"When Zillow Group Inc. removed climate risk scores from its home listings last month, following a complaint from the real estate industry, many observers took to the press and social media to warn that disappearing the data doesn't get rid of the risk. In a world assailed by extreme weather, homeowners and purchasers need to know their property's vulnerability to wildfire or flooding."
"Ratings like those Zillow took down which use the latest science, advanced computing and satellite imagery are a big improvement on often outdated federal flood maps and state wildfire maps. But they're far from perfect, a growing body of research shows, with different models often yielding different results. In October, a UK industry group, the Climate Financial Risk Forum, looked at how 13 different climate-risk companies each rated the same 100 properties around the world."

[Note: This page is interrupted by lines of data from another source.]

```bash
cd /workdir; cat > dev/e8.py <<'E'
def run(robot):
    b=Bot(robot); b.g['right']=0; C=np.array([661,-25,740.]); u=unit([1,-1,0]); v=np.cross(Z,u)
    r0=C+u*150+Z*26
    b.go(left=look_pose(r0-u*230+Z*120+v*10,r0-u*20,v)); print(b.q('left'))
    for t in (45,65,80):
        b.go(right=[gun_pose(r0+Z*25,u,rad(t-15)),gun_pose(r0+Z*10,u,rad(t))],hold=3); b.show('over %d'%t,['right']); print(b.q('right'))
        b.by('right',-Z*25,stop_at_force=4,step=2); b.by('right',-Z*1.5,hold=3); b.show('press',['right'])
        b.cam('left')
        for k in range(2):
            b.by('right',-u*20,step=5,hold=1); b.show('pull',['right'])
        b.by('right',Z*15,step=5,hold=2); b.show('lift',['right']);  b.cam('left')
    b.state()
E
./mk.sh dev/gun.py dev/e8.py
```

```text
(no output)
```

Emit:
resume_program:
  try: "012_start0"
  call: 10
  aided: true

"Bloomberg Green last year compared two flood risk models, one by First Street Technology Inc. the company that generated the scores Zillow used and another by researchers at the University of California at Irvine, and found they matched just 21% of the time. If companies oversimplify their climate-impact projections or worse, get them wrong it could depress the value of some people's assets for no reason and distort market pricing."
Zillow removed climate-risk scores from its home listings after a complaint from the real estate industry, with the sitewide removal taking effect Nov. 14. Modeled risk scores use recent science, advanced computing and satellite imagery and can improve on outdated federal flood and state wildfire maps. Multiple independent evaluations show substantial disagreement among providers, including mislocated properties and widely varying vulnerability ratings. A comparison of two flood models matched only 21% of the time. Climate-risk modeling remains a new discipline without established norms. Incorrect or oversimplified projections can depress asset values and distort property-market pricing.